GymPact rewards people for going to the gym. (Image: Hongkiat)
Viggle is for TV junkies. It practically pays users just to watch the tube. Users earn points by checking into any TV show on the air. Users just tap the “Check-in” button, and their device listens to the TV, earning them points. More points are earned by answering trivia questions. The more points accumulated, the bigger the prizes, which vary from Starbucks gift cards to MacBook Airs.
Principle 3: Give Users Control
Because virality and privacy are polar opposites, transparency is a must. Be up front about what your app is sharing, and give users full control over whether to share. If users don’t trust the app or suddenly see content appear on social networks that they don’t want to be shared, they’ll stop using your app or, worse, leave negative reviews on iTunes.
Be transparent about what is being shared. The social fitness app Teemo tells users what will be shared before they even log into the app. Sonar (iTunes link) reminds users that it won’t post to their accounts unless explicitly told to.
Always allow users to control what is shared. This can easily be done by including a settings screen with toggles for controlling the sharing options, like in Pinterest’s app.
Principle 4: Keep Pulling Them Back In
The more people use your app, the longer you’ll stick around. The longer you stick around, the more that customers and onlookers will say good things about you, spreading word of mouth and increasing your profits. So, think about people downloading your app as a springboard to achieving more, rather than as the finish line.
Send users useful notifications that motivate them to return. Don’t wait for them to start using your app. Keep sending them useful messages, as well as showing them tips to encourage them to use your app. This should be a part of your core features.
Also, keep sending friendly reminders and rewards to invite more friends, but be careful not to send out notifications that are worthless and annoying. That’s called spamming. Give users control over what notifications they receive and how they receive them, as We Heart Pics does.
Create challenges in which users can partake. When Diamond Dash introduced weekly tournaments, users went ballistic. When a player beats a friend’s score, the victory is posted to the winner’s Facebook timeline. When they reach a new level, win a medal or unlock a feature, Diamond Dash announces it to their entire Facebook network. This dynamic has created a friendly competition, pulling users back to the game a stunning 18.5 million times in just one month.

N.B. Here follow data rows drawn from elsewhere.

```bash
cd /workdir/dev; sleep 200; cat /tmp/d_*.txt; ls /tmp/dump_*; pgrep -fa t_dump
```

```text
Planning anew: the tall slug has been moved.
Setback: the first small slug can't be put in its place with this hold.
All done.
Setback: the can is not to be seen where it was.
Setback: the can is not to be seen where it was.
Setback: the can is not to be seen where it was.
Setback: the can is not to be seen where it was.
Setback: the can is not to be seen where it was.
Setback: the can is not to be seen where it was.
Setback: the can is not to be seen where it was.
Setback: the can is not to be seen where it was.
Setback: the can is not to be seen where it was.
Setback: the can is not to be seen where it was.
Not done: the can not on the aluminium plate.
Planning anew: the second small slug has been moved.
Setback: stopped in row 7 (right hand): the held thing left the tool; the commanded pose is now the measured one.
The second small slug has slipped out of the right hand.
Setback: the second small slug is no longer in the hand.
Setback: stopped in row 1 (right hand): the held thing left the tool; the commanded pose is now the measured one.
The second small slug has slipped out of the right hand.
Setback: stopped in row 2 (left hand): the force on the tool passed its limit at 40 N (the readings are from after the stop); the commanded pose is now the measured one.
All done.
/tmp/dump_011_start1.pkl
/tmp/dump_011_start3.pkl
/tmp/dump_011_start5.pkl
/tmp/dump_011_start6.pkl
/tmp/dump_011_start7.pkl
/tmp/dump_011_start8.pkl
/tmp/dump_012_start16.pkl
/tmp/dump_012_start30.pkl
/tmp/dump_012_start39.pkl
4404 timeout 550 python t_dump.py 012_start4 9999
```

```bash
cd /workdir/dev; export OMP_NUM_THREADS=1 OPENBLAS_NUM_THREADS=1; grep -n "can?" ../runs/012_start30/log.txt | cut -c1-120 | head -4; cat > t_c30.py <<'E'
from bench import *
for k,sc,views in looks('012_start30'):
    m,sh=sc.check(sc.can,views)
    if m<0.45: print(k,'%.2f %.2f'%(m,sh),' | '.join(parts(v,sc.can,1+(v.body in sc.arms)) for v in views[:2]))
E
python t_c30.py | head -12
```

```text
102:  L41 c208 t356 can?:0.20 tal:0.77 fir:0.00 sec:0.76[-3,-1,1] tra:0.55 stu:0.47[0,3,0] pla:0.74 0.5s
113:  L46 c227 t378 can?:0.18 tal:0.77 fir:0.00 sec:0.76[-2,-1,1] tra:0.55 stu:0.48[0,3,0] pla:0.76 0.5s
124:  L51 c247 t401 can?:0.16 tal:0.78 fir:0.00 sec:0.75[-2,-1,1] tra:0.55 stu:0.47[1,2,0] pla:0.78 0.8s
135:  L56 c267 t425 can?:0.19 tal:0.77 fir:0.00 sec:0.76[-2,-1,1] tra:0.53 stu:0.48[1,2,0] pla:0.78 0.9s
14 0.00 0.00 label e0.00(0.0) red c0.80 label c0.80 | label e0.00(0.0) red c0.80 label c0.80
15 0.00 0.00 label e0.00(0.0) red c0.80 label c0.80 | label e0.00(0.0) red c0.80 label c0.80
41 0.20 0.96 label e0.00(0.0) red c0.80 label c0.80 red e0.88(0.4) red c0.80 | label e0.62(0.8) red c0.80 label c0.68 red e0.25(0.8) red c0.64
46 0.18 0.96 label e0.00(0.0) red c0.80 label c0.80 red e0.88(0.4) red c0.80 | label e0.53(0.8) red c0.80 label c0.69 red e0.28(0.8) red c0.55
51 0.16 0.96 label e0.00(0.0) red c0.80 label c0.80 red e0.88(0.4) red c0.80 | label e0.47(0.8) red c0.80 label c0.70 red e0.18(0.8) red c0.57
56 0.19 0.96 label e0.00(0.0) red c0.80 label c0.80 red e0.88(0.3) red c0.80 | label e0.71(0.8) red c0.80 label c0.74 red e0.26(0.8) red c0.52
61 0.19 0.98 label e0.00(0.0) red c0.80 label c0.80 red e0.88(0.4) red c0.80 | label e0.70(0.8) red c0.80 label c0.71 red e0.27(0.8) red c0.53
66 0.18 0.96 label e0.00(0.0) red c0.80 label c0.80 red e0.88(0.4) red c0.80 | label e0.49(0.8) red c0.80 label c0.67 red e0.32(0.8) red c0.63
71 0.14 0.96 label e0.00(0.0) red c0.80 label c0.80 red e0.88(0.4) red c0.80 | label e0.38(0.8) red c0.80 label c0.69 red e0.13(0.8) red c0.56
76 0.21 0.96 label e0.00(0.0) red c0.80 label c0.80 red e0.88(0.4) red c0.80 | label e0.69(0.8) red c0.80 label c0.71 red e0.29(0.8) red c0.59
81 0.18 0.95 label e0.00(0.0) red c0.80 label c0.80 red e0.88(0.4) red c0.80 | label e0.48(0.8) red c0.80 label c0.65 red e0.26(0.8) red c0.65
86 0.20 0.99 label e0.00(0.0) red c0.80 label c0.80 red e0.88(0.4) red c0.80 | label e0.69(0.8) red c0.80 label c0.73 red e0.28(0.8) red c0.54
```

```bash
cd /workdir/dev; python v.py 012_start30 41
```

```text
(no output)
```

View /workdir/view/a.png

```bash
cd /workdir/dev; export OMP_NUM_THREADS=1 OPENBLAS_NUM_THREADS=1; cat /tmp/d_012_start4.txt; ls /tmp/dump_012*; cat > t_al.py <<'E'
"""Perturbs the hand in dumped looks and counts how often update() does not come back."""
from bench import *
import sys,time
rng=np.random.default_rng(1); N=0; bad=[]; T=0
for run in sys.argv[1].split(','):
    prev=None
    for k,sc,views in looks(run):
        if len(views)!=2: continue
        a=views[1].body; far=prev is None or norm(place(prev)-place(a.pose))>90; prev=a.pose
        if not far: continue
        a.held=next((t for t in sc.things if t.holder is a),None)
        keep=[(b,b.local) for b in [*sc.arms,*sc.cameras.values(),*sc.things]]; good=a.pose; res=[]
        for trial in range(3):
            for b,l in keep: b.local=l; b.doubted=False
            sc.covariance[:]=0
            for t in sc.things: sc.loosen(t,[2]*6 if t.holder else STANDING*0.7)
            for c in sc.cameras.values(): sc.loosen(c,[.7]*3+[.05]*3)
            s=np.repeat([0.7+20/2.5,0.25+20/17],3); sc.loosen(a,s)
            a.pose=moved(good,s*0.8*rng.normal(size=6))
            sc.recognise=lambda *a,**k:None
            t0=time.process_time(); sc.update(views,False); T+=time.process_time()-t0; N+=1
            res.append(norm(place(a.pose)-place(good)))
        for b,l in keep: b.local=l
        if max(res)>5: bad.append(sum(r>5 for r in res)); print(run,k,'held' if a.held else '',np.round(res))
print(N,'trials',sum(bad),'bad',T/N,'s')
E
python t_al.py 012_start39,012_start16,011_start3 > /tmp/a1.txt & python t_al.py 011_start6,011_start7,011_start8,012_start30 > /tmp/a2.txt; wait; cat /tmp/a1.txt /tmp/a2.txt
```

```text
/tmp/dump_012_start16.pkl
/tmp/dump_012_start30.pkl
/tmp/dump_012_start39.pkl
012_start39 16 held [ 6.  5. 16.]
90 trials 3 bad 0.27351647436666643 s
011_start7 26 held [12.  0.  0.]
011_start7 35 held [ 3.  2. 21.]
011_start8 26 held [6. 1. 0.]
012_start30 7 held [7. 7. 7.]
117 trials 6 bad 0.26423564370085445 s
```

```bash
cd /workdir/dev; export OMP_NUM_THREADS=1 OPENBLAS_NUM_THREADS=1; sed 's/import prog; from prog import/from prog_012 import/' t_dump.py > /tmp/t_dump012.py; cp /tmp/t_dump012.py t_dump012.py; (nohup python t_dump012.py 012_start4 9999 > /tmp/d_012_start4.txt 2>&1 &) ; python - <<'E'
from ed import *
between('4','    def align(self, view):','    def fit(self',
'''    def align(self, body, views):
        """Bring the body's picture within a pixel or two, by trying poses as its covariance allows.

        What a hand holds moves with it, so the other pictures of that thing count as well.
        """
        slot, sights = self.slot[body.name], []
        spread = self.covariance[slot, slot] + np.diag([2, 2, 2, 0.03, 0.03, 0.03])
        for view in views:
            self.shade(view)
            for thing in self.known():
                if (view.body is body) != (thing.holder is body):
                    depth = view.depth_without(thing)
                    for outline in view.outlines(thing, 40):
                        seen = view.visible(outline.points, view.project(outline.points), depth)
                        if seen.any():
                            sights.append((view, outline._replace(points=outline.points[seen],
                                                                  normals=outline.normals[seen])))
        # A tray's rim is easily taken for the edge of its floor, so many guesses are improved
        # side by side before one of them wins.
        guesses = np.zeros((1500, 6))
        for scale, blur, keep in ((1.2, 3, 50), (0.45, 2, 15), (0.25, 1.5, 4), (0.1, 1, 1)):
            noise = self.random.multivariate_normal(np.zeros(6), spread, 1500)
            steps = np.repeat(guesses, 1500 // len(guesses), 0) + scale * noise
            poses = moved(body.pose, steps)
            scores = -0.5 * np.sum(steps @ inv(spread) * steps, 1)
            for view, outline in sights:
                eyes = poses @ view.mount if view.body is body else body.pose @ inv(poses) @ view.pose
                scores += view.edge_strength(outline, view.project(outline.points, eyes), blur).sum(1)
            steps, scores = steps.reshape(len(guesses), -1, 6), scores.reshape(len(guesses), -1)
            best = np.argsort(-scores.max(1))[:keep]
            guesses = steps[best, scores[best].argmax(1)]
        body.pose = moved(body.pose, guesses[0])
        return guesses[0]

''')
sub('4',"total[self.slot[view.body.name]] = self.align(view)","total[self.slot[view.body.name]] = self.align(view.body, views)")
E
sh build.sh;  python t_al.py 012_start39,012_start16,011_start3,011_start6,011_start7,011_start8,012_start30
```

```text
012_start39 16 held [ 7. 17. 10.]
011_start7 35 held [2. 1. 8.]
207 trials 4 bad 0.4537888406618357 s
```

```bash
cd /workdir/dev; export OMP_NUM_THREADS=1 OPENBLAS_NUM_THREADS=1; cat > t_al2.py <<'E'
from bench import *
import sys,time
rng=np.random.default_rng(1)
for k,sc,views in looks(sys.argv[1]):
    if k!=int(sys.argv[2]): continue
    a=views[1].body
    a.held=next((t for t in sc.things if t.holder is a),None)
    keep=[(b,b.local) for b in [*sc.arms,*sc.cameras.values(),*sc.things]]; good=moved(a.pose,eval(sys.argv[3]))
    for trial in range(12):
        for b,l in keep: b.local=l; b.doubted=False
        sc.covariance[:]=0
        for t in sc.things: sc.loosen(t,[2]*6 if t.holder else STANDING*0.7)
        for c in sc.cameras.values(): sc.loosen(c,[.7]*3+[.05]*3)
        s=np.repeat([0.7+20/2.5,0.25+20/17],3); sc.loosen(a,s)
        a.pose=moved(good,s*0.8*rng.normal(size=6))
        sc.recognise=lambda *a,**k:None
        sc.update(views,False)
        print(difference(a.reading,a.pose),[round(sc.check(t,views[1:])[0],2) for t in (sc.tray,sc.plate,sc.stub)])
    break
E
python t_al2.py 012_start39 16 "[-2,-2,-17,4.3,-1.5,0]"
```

Let users create exclusive groups and invite others to participate, as in the case of a team of supporters in a weight loss or training app.
Promote users with exceptional content or activities. Target power users who have the most connections — these are the mavens who will create the best content. Reward them with freebies and promote them to be managers so that they can set up special groups, create high-end invitations and keep the conversations going. And set them as an example by suggesting that others follow them.
Viddy suggests following the most popular users, helping those users grow their audience.
Let users promote each other. This will help you discover trendsetters. These people might not have the largest following, but they are using your app in new and exciting ways.
Principle 5: Be Useful to a Lone Person
Your app should be of benefit to users, even without the social aspect. This isn’t a requirement, but it does make your chances of going viral much higher. It gives people a chance to kick the tires first. Most people won’t invite others to join the app unless they already know it’s good. To find that out, they have to road test it a few times first.
Your app must have something meaningful for the user to do right away, without inviting friends. When your user base increases, the value of the app’s main function increases as well.